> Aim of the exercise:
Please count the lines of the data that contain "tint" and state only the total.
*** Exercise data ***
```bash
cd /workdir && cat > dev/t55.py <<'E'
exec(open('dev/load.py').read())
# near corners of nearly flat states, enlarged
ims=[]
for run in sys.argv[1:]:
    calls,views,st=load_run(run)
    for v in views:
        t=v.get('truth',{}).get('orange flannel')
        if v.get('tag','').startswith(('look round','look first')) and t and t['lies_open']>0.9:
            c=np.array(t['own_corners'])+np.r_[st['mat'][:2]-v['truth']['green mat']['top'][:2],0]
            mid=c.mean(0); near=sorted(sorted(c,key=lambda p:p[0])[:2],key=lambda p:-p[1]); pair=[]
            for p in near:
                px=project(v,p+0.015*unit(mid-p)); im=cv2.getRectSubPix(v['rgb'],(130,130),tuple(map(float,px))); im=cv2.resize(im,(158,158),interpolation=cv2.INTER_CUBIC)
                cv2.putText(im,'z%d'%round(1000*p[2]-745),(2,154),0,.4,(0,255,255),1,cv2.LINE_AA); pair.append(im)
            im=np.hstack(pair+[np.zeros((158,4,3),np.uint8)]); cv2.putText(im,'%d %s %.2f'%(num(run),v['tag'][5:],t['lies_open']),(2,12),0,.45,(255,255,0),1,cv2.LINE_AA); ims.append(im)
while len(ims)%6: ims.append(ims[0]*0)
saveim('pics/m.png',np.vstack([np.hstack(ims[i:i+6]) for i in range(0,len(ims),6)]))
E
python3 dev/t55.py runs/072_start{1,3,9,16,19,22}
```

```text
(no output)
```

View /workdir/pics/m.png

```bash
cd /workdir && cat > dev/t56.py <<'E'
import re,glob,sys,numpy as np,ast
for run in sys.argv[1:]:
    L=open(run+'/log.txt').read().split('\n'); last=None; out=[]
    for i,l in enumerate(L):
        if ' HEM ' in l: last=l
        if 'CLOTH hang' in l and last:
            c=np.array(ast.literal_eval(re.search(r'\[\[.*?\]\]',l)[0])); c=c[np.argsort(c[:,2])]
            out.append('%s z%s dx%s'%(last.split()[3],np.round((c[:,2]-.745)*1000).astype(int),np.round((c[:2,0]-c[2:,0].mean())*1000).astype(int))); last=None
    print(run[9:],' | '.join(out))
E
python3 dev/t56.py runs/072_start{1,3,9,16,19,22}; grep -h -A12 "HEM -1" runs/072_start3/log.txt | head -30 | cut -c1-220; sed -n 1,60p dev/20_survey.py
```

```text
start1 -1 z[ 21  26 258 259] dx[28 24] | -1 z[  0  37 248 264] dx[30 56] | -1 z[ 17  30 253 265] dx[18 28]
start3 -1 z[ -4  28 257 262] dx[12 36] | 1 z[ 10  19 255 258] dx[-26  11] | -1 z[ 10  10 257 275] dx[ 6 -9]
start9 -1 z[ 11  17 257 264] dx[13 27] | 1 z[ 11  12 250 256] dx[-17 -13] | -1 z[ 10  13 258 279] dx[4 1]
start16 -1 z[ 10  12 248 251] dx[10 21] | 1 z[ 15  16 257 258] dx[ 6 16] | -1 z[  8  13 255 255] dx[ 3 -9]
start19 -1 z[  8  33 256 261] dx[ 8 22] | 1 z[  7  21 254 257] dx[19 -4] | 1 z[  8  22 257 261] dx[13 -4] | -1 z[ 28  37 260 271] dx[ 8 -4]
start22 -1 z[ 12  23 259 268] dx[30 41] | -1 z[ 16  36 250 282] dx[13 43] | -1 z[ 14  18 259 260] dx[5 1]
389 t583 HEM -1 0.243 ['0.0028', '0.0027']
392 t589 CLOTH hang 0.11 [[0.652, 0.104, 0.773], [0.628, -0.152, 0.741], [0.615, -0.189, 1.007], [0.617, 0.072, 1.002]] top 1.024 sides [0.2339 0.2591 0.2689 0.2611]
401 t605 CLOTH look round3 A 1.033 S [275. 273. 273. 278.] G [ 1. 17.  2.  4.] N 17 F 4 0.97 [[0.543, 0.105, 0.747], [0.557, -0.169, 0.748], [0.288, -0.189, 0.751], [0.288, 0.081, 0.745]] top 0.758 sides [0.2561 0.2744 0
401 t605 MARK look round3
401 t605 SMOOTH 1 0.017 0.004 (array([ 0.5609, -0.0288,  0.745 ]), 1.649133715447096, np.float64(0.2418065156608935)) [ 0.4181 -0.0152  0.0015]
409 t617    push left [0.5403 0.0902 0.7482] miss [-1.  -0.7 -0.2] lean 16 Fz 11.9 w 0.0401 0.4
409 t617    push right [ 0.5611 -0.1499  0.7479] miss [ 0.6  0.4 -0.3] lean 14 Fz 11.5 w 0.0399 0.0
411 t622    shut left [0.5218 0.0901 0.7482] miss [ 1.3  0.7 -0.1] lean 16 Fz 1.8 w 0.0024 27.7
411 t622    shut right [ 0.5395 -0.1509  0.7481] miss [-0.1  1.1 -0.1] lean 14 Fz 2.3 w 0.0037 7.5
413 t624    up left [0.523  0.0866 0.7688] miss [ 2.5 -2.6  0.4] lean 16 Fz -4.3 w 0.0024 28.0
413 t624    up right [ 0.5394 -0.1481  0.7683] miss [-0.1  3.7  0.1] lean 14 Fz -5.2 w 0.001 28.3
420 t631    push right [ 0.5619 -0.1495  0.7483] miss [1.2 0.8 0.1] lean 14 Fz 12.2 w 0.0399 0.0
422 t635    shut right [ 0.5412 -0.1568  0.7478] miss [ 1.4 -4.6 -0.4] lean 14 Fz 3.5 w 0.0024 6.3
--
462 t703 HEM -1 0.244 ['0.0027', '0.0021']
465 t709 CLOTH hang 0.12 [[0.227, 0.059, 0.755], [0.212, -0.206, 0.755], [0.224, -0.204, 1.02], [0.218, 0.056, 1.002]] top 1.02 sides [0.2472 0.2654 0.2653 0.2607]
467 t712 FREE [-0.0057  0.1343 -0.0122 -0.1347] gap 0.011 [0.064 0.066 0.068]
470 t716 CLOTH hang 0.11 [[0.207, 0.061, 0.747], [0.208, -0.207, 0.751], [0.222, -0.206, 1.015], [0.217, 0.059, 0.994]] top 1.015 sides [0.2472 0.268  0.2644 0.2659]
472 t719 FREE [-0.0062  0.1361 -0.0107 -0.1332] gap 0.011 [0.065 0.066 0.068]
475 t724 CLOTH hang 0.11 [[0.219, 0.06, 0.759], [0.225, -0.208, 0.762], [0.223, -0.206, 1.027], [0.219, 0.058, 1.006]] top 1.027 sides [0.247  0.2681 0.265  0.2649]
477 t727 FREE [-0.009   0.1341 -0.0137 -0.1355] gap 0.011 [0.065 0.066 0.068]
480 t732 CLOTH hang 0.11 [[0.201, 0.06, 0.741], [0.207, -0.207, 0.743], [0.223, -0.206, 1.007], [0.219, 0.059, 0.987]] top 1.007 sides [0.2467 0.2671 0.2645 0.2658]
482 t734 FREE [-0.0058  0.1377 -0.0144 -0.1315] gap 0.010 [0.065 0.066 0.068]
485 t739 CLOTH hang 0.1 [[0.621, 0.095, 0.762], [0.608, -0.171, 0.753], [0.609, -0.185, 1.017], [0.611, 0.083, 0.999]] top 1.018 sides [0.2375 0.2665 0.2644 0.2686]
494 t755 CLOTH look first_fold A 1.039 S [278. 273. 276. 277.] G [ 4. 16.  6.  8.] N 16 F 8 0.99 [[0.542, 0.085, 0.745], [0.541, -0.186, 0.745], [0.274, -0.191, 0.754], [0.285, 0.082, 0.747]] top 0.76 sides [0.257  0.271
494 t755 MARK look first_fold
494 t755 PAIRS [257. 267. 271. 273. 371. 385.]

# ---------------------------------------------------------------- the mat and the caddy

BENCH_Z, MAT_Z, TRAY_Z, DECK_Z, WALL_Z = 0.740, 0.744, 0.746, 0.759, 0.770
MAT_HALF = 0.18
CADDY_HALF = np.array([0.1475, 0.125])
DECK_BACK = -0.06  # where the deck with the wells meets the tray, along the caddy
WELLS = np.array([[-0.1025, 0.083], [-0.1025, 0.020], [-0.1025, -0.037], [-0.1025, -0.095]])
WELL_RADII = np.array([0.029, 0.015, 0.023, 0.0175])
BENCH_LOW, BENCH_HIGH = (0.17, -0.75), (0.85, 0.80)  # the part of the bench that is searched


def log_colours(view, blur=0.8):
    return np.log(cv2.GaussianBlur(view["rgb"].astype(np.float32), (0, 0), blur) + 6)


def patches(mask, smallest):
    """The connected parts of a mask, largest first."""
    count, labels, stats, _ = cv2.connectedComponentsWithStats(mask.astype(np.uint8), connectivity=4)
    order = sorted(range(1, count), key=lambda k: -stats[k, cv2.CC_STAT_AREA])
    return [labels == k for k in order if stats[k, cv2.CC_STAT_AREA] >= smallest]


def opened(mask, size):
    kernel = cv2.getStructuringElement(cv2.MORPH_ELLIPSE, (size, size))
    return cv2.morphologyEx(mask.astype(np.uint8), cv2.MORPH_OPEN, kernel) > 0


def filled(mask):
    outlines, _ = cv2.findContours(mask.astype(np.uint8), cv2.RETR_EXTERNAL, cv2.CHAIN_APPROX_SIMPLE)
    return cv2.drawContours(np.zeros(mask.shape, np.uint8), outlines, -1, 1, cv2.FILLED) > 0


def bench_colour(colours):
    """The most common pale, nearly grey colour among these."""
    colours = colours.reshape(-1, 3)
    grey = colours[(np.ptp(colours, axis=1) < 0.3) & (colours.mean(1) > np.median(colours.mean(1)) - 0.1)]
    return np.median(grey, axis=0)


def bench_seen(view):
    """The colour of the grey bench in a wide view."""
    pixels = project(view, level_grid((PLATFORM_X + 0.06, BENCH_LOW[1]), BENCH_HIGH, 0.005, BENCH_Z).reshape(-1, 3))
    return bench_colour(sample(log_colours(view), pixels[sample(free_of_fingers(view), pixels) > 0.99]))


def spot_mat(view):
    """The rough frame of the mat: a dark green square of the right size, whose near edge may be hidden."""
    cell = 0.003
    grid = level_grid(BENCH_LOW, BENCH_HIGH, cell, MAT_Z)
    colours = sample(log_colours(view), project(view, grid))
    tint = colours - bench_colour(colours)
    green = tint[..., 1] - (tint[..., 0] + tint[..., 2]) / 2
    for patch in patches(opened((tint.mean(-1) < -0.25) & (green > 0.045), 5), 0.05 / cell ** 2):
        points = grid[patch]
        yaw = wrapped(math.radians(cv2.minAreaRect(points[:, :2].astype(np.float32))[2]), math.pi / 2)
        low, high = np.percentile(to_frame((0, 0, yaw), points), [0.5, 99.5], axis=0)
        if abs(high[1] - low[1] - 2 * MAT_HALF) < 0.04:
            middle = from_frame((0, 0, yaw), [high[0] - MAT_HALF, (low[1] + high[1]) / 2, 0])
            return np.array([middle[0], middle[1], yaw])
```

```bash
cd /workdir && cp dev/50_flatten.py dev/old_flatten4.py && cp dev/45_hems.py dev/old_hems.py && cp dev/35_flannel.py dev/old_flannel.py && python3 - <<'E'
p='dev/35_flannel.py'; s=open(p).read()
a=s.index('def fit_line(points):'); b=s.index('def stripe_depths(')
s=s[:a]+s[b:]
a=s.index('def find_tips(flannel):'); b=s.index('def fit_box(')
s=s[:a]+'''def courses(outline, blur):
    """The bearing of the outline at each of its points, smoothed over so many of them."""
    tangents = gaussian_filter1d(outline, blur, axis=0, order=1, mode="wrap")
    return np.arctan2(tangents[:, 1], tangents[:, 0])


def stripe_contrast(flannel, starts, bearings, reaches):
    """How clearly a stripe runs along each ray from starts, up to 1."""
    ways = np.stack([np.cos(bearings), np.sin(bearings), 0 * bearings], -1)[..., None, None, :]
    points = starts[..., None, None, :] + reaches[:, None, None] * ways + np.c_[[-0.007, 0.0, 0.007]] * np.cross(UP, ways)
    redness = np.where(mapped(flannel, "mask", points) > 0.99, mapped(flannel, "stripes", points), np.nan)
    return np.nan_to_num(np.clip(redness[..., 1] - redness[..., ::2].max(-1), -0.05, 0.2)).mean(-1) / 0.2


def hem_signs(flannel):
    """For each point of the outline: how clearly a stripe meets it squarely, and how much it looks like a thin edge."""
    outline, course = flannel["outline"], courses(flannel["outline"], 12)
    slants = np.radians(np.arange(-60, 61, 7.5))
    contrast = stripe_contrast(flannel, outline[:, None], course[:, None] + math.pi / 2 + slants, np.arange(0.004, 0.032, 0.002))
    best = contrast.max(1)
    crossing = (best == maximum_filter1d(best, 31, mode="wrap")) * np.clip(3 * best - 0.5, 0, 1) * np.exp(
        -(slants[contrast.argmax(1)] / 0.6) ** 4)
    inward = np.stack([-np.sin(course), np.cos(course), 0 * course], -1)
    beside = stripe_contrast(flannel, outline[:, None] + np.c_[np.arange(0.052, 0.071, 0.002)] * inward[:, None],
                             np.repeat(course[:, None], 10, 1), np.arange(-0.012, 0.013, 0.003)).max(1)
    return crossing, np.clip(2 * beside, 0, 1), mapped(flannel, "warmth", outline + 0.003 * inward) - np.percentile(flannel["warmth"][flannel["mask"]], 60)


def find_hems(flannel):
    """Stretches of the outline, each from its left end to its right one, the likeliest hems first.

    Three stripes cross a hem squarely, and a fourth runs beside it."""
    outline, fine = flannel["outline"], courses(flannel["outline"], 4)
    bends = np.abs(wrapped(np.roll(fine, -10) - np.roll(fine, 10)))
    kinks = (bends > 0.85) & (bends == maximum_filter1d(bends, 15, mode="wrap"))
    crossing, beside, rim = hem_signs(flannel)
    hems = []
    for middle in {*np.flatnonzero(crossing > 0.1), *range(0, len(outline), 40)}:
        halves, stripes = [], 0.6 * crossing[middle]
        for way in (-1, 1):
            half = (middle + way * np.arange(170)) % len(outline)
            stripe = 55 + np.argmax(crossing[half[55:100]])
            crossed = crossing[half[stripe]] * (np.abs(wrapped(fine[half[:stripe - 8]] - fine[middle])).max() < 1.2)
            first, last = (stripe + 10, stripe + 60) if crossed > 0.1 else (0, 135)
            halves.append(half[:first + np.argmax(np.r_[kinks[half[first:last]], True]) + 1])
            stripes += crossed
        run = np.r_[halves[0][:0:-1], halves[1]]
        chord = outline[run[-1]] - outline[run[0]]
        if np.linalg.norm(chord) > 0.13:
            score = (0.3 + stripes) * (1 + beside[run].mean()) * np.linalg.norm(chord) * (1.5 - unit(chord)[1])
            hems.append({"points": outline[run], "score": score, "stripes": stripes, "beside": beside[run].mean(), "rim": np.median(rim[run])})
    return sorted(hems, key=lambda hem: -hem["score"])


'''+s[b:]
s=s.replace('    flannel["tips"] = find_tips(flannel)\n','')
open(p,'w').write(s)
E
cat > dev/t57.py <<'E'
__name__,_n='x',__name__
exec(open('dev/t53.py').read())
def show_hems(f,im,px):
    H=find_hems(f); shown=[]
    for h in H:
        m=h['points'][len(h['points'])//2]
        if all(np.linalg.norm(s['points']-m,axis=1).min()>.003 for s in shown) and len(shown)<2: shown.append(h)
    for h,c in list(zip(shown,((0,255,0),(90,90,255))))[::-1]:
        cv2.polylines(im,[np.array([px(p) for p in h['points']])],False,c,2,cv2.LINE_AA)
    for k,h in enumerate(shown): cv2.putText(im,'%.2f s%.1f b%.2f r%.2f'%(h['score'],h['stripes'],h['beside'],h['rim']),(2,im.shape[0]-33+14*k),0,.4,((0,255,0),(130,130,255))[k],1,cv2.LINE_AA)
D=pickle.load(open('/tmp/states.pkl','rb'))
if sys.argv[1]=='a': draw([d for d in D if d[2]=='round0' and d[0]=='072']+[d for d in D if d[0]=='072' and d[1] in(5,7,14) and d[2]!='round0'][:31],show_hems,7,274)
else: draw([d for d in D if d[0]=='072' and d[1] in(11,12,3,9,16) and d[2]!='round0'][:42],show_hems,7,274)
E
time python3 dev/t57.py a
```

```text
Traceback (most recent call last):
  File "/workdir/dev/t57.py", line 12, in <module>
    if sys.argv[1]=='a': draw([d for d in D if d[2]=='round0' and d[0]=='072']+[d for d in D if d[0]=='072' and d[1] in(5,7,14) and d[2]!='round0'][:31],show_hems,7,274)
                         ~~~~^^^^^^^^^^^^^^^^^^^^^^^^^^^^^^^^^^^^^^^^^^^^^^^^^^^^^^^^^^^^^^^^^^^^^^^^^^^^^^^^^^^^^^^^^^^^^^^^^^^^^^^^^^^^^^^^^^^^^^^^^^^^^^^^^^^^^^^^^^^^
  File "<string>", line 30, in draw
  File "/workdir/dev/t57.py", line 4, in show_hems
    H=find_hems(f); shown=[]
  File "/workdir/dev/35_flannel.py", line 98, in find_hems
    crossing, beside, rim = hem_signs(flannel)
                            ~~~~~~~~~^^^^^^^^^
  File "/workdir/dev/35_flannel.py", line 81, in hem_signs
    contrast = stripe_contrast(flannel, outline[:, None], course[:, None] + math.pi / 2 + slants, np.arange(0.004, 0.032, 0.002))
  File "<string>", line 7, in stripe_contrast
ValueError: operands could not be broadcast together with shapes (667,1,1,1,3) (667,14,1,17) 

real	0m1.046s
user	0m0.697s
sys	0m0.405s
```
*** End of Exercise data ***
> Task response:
3